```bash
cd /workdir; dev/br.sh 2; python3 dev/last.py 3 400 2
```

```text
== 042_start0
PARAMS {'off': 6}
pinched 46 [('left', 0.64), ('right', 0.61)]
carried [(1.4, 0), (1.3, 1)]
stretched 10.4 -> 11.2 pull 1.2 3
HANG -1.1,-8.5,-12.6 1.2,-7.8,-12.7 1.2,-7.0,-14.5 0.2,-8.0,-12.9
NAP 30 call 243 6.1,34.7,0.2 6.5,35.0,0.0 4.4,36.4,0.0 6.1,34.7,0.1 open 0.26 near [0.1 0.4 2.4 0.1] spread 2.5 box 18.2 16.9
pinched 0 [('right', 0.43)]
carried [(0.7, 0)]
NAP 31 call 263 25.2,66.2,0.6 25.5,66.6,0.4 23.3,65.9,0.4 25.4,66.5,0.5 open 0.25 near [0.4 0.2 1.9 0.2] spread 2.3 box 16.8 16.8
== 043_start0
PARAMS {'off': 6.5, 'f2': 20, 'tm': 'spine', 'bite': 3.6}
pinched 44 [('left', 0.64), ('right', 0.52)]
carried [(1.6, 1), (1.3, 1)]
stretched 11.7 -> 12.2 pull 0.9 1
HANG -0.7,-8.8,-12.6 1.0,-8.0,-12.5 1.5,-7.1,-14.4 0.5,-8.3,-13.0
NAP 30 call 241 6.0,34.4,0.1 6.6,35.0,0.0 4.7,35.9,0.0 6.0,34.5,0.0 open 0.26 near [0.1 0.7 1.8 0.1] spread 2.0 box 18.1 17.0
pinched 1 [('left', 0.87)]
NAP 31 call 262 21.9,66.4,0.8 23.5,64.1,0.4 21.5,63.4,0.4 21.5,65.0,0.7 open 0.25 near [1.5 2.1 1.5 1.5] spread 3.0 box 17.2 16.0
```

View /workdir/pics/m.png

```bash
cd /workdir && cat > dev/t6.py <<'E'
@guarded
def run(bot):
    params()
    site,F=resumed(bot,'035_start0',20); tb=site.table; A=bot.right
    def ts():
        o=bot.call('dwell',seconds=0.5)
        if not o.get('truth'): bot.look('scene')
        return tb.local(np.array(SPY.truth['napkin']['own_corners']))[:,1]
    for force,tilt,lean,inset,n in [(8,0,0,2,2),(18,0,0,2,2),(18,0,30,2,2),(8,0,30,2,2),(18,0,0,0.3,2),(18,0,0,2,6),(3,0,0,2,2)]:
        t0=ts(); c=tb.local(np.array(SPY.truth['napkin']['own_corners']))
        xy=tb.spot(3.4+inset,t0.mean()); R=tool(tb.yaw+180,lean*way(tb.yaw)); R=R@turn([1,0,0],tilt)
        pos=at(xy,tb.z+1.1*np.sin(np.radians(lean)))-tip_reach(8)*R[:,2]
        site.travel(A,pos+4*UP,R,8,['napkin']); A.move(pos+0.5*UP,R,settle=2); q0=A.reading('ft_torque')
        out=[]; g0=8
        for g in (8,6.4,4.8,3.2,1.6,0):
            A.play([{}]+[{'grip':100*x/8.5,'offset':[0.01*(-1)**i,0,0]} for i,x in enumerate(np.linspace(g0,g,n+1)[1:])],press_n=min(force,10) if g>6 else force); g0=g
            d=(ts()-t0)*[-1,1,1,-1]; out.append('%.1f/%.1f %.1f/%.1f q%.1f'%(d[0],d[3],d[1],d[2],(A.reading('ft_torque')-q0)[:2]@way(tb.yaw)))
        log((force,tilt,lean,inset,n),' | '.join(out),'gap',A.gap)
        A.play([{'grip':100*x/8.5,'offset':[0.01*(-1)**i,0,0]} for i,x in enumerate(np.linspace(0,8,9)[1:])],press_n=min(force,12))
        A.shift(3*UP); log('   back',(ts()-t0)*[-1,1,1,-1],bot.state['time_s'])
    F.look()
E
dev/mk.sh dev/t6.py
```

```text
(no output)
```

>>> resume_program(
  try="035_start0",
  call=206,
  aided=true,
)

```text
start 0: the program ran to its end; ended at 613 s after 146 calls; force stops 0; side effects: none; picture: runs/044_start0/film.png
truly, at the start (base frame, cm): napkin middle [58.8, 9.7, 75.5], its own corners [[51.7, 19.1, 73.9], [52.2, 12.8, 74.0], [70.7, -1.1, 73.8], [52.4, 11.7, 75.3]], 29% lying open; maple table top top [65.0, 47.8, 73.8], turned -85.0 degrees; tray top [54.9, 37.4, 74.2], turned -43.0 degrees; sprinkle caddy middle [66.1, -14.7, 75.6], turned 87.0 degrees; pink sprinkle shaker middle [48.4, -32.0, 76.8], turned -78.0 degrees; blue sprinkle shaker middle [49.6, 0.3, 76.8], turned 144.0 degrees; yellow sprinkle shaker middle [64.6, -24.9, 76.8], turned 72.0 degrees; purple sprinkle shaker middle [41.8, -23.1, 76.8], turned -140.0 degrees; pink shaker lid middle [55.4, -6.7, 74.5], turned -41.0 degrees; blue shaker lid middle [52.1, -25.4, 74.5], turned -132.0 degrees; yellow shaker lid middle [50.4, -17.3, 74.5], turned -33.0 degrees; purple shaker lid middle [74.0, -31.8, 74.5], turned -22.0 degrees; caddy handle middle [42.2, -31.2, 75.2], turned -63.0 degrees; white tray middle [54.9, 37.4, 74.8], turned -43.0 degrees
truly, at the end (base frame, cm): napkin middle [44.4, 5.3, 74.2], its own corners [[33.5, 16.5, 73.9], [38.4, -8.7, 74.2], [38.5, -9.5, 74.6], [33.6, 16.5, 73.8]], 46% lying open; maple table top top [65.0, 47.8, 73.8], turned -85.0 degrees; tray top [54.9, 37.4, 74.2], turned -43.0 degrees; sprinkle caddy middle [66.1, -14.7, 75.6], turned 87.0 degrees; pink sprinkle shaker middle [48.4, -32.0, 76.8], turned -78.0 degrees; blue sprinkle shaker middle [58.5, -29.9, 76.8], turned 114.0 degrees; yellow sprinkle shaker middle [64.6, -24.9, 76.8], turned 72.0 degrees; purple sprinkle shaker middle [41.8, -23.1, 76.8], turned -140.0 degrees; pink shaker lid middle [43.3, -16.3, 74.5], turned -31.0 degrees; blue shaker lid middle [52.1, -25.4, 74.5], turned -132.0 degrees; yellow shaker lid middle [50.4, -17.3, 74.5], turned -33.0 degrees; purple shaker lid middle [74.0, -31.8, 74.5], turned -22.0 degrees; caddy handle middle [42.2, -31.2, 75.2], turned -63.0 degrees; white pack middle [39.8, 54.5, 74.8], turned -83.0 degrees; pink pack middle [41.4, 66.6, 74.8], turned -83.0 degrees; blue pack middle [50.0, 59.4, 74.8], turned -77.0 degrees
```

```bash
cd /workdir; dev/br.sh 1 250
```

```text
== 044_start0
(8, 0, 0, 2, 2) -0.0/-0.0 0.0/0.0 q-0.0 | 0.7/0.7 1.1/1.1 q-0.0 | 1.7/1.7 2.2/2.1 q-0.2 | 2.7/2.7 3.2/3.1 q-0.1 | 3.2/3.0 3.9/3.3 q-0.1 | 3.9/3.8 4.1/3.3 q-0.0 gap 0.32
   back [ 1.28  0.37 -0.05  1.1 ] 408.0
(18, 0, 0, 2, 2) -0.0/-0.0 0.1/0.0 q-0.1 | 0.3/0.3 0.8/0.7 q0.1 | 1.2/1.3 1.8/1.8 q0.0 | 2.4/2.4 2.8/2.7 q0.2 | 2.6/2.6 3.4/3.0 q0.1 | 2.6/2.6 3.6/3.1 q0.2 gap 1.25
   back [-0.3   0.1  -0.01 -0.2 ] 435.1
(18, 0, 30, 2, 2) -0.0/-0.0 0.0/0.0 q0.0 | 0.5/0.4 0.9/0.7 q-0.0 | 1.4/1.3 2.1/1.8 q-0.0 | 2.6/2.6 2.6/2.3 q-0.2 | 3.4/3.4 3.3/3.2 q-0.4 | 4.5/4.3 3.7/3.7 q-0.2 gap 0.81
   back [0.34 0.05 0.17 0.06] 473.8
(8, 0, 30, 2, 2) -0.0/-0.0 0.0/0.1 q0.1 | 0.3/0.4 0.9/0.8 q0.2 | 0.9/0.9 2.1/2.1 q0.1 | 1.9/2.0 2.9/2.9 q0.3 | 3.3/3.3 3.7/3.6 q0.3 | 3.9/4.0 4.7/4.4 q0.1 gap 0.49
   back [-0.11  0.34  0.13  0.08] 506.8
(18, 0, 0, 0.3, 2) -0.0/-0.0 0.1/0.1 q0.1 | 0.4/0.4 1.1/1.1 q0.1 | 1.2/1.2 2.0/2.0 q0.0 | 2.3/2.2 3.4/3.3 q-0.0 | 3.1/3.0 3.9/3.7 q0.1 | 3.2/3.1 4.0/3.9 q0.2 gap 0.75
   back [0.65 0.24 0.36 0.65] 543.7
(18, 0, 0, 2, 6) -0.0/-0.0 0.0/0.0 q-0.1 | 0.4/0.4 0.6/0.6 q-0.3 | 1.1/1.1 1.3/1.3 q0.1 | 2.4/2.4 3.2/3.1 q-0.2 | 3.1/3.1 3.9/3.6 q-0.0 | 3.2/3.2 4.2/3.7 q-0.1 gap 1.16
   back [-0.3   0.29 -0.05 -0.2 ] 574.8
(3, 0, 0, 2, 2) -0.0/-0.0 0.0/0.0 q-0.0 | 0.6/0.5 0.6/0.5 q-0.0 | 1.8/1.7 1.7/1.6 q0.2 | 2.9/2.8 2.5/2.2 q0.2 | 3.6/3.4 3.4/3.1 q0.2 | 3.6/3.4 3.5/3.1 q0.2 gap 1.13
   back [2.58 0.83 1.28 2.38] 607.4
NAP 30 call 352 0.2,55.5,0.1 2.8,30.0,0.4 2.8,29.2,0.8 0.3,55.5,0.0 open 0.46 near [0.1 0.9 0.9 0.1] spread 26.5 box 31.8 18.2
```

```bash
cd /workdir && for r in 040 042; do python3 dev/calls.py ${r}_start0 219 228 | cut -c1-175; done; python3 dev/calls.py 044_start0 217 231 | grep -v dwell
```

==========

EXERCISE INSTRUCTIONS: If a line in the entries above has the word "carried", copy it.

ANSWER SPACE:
carried [(1.4, 0), (1.3, 1)]
carried [(0.7, 0)]
carried [(1.6, 1), (1.3, 1)]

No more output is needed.